When the body demands a downshift
It’s been a whole three months since I’ve written to you – not that anyone was counting but me. And, it was about pickles, not Mind Organizing, so it hardly counts. Like catching up with an old friend, I’m torn between giving you a comprehensive overview of major updates and jumping into the minutiae of what’s going on right now.
We’ll start with the most time sensitive thing: office hours are next Thursday 4/9/26 in the form of “hot seat” group coaching. You can learn more and sign up here. It’s free and spots are limited, so please nab one if you can commit to coming. If you can’t join, send it to a friend or colleague?
On to the less time sensitive stuff:
“Leah, what have you been doing these past 3 months while not emailing us?”
Well, since you asked, the word that comes to mind is retreat.
I retreated from the patterns and places I usually inhabit. I turned down the volume, released the efforts, and spent an ungodly amount of time laying. I was in actual repose. This was not a designed retreat, it came to me more than I came to it. Piece by piece, I had to let go of things that no longer felt sustainable and say yes to the little glimmers of light along the unknown paths unfolding in front of me.
When I think of retreat, I think of artists in fancy villas in Italy or rustic cabins in the woods, executives going to Hawaii or Banff to become “conscious,” or people doing downward dog in the morning and surfing in the afternoon. I do not think of myself laying on any surface that will have me.
For the past 3 years I’ve been dealing with a mysterious chronic illness. It is the type of illness Western medicine is not designed to treat. It is not life threatening, not lucrative or heroic to cure, and relates to a woman’s body-mind-spirit.

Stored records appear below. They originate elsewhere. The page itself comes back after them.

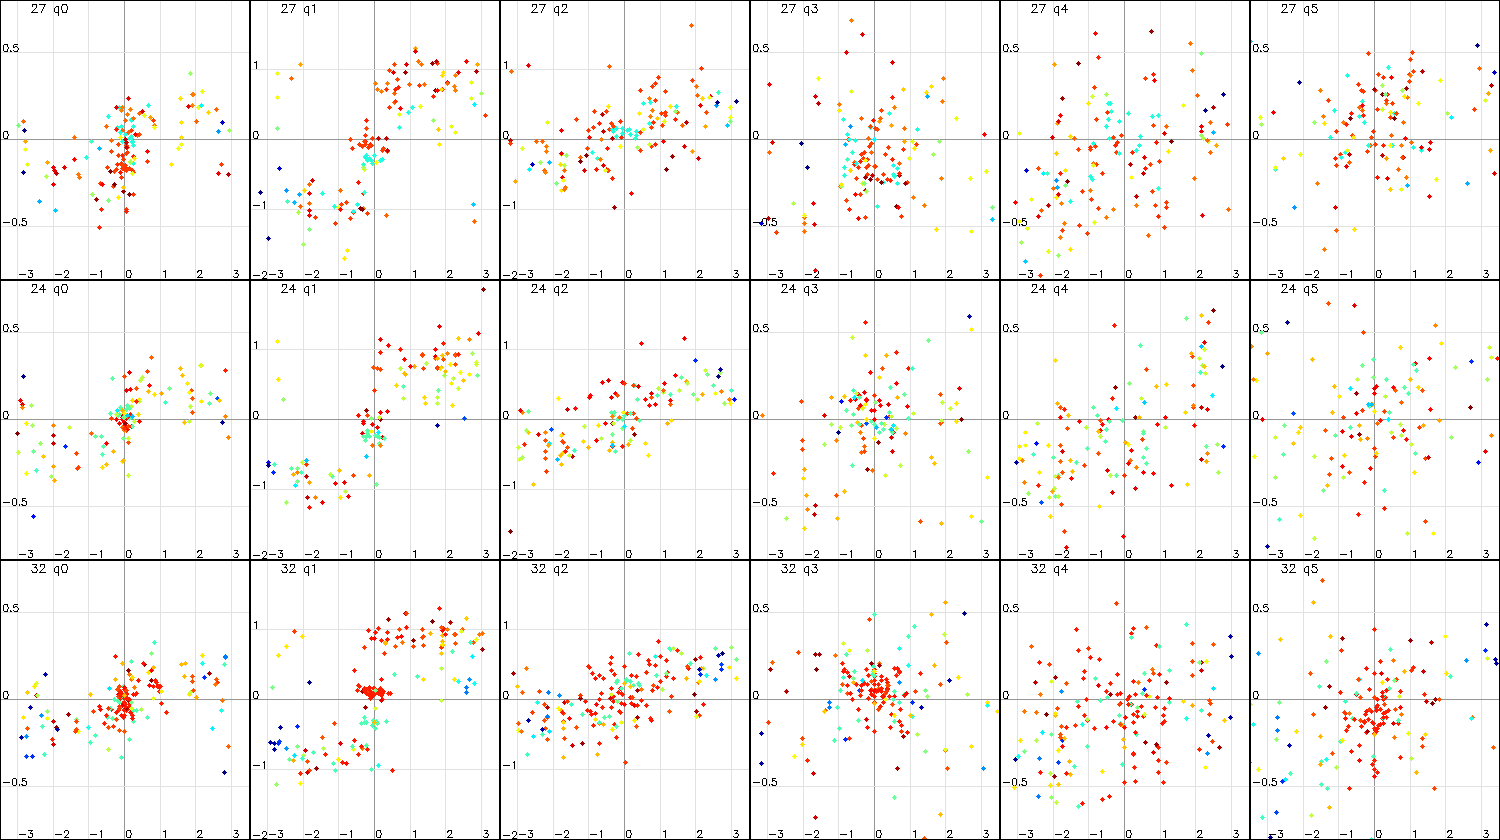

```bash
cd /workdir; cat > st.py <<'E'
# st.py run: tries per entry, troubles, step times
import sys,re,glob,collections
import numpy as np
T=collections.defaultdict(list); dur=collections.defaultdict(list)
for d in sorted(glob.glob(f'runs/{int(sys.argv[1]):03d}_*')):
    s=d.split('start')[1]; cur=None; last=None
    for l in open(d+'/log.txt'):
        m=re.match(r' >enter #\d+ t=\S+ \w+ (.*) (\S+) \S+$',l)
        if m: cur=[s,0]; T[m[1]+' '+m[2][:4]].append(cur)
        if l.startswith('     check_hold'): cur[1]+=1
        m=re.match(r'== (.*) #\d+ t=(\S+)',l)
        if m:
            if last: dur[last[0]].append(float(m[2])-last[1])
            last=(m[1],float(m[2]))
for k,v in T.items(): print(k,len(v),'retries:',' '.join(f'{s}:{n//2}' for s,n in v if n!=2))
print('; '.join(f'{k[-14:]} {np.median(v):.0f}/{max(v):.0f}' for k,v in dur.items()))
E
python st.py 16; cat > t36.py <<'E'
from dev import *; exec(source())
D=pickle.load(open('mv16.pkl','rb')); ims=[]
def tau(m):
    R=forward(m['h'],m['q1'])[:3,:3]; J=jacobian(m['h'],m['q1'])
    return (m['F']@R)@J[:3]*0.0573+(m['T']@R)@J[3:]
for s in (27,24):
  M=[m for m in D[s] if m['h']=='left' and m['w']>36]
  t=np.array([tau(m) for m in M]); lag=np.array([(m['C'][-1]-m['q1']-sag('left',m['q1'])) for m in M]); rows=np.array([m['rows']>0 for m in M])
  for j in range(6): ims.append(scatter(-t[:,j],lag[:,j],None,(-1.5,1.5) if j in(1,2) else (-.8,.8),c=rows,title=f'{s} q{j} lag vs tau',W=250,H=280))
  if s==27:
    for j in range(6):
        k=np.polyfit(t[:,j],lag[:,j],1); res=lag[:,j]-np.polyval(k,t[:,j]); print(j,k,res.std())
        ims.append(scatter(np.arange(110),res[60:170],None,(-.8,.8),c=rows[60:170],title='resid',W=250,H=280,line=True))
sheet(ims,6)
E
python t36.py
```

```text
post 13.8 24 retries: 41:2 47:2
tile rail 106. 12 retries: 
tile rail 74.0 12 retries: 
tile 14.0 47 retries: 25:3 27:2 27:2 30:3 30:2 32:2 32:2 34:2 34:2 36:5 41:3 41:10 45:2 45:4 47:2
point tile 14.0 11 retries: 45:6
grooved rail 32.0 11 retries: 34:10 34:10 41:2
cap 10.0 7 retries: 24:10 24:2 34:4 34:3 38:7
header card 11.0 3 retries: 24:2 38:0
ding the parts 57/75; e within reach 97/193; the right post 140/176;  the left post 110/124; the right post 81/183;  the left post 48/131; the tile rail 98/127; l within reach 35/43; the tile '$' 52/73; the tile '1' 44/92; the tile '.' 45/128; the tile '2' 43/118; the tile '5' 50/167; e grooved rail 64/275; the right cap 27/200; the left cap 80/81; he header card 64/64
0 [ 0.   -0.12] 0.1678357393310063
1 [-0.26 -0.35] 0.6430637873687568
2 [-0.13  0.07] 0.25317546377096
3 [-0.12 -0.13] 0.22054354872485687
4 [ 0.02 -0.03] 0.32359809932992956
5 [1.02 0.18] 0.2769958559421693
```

In case you are curious, here’s what my “retreat" looked like:
First I trimmed the coaching tree. I focused on supporting a handful of clients and nothing else. I didn’t consistently have the capacity to do more. Accepting that was the beginning.
I also cut out most socializing. Anything that centered around eating, drinking, or me having the energy to be somewhere at a certain time was not really in the cards.
The creative energy I did have, I channeled towards myself. Sometimes, unfortunately, that took the form of medical figuring-out. Other times, it went into life-giving projects like my Pickle Zine.
I also knew travel was part of the medicine I needed. My husband, Gab, and I finally had work flexibility that aligned (it only took seven years), so we spent January working (and laying) remote in a place known as the “Magic Island.” On the map you’ll find it marked as Florianopolis, Brazil.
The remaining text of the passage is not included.